The court noted that for all of the relevant major life activities other than working, the ADA regulations require it to decide whether an individual is substantially limited when compared to the average person in the general population or "most" people. 970 F. Supp. at 1120; see 29 C.F.R. 1630.2(j)(1) (the EEOC Title I regulation); 28 C.F.R. Pt. 35, App. A § 35.104 (the Department of Justice Title II regulation). For the major life activity of working, however, the court noted that, in the EEOC Title I regulation, the relevant comparison group is the "average person having comparable training, skills and abilities." 970 F. Supp. at 1120; 29 C.F.R. 1630.2(j)(3)(i).
The court concluded that Bartlett is not substantially limited in the major life activity of reading when compared to the "average person in the general population," Bartlett v. New York State Bd. of Law Exam'rs, No. 93 Civ. 4986, 1997 WL 471032, at *4 (S.D.N.Y. Aug. 18, 1997) (opinion on post-judgment motion). It found that Bartlett's reading skills, when compared to the general population, were "barely average" or "roughly average reading skills (on some measures) when compared to the general population" and concluded that Bartlett is not substantially limited in reading within the meaning of 29 C.F.R. 1630.2(j)(1)(ii). 970 F. Supp. at 1120-1121; Bartlett, 1997 WL 471032, at *4.

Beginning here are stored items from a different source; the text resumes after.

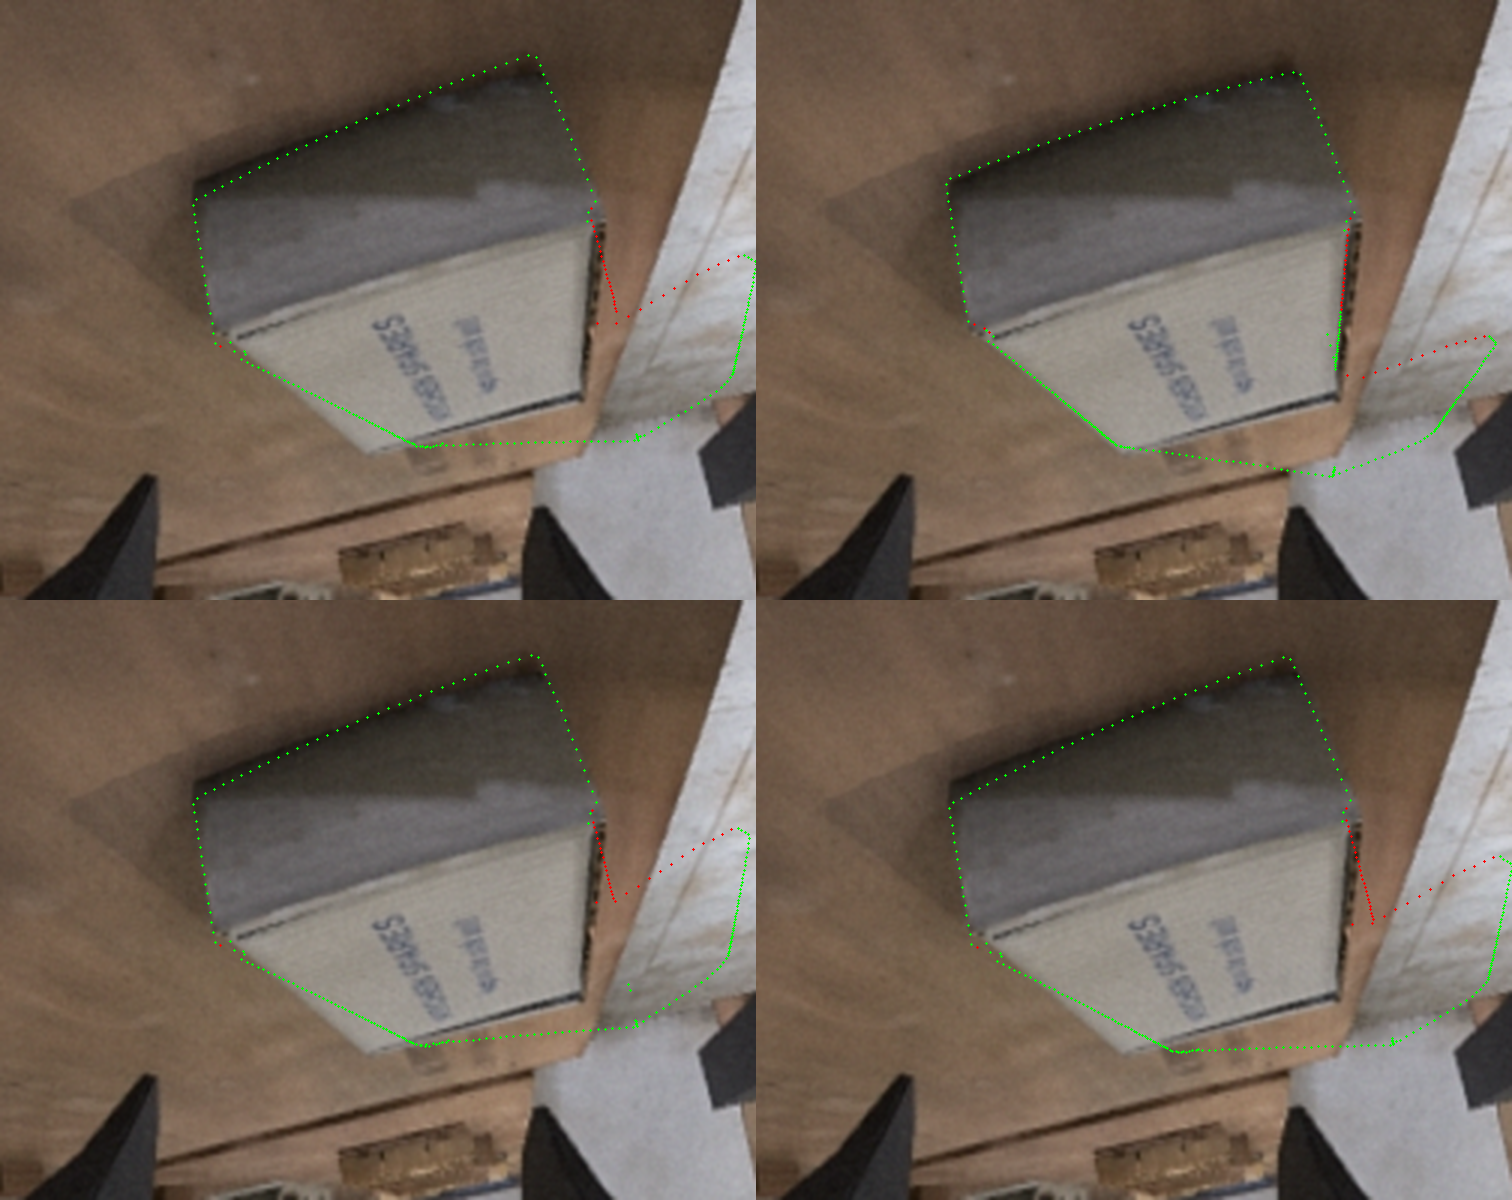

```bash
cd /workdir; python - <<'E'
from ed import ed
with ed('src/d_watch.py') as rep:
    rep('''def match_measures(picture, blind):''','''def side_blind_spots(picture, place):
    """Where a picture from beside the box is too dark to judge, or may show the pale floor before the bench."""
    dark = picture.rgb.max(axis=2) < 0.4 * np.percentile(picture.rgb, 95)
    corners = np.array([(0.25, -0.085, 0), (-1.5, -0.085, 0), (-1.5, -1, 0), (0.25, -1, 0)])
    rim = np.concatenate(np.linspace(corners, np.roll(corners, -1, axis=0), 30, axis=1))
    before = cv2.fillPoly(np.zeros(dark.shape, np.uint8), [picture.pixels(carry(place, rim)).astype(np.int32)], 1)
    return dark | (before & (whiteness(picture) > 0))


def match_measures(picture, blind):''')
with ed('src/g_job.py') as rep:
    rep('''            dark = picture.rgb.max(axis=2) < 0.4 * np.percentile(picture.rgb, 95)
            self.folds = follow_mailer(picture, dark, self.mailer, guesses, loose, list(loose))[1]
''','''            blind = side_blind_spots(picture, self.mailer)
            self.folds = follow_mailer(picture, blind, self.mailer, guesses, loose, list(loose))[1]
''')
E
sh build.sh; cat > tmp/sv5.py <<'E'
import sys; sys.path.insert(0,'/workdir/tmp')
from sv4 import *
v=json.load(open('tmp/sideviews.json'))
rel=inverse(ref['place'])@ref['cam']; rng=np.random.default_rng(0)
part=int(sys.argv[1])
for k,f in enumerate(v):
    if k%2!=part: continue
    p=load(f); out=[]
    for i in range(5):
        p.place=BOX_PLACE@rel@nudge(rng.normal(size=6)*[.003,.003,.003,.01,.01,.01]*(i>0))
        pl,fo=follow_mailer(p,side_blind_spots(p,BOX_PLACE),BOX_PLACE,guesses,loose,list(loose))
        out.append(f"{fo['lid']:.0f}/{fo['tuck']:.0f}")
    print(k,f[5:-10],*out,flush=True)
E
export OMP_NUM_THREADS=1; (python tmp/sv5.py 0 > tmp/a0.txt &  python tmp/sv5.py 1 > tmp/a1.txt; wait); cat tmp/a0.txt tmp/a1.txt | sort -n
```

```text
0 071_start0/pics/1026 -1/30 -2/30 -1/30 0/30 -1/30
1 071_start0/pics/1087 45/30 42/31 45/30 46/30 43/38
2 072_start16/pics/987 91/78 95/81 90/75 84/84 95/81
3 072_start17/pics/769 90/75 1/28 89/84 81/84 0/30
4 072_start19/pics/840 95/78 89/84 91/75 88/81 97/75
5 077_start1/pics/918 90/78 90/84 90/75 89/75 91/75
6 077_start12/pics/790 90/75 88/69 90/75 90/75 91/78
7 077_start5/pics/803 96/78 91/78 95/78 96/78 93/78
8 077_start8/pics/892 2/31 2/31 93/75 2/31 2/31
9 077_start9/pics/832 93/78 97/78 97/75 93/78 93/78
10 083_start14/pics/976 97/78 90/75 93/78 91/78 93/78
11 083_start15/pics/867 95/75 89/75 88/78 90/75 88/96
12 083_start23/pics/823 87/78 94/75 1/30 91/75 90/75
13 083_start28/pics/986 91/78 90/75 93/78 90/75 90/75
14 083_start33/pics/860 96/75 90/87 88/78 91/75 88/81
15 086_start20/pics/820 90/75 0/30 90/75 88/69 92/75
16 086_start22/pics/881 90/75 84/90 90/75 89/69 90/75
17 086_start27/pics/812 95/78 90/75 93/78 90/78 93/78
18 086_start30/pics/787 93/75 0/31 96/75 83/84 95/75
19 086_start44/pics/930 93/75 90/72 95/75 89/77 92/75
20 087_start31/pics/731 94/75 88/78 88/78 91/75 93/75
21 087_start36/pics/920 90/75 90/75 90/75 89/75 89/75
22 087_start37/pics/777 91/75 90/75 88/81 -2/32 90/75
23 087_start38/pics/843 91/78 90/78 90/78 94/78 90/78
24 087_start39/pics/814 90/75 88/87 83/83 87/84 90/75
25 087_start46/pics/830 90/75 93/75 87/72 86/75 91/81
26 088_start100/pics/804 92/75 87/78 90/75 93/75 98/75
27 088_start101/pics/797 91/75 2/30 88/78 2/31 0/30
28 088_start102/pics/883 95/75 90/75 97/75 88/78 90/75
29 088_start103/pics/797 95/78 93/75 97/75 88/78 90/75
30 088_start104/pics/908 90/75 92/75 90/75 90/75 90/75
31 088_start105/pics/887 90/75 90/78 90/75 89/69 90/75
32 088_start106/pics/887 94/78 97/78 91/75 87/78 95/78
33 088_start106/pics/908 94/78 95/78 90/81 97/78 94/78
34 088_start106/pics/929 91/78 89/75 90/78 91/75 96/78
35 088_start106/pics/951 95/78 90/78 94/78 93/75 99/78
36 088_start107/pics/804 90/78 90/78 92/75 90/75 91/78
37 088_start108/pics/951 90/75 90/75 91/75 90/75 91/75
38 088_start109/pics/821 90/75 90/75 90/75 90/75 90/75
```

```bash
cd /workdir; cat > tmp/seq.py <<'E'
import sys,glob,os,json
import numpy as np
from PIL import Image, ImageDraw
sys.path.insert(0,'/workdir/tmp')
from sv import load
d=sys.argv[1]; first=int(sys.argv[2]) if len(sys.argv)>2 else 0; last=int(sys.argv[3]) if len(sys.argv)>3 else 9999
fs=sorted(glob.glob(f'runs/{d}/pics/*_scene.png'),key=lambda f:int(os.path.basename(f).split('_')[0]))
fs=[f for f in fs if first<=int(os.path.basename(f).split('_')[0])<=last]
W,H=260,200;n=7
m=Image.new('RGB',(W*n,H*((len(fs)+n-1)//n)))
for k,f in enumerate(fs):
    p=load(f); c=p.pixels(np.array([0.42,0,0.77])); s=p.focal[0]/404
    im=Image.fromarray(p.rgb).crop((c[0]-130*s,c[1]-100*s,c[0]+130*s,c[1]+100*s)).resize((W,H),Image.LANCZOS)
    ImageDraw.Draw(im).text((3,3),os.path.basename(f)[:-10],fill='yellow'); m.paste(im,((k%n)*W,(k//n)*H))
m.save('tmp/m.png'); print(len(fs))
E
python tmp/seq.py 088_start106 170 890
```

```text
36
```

The court concluded, however, that Bartlett is substantially limited in the major life activity of working when compared to the "average person having comparable training, skills and abilities," citing 29 C.F.R. 1630.2(j)(3)(i). Bartlett, 1997 WL 471032, at *4; 970 F. Supp. at 1126. The court found that the proper measure for determining whether a person taking the bar exam is substantially limited in a major life activity is to compare her to people with educational achievement comparable to her own, i.e., using the average scores of college graduates as the appropriate proxy because that is the highest educational level against which certain standardized tests are normed. 970 F. Supp. at 1126. Using that measure, the court concluded that Bartlett
is not able to read in the same condition, manner or duration as an average reader when measured against "the average person having comparable training, skills and abilities."29 C.F.R. § 1630.2(j)(3)(i).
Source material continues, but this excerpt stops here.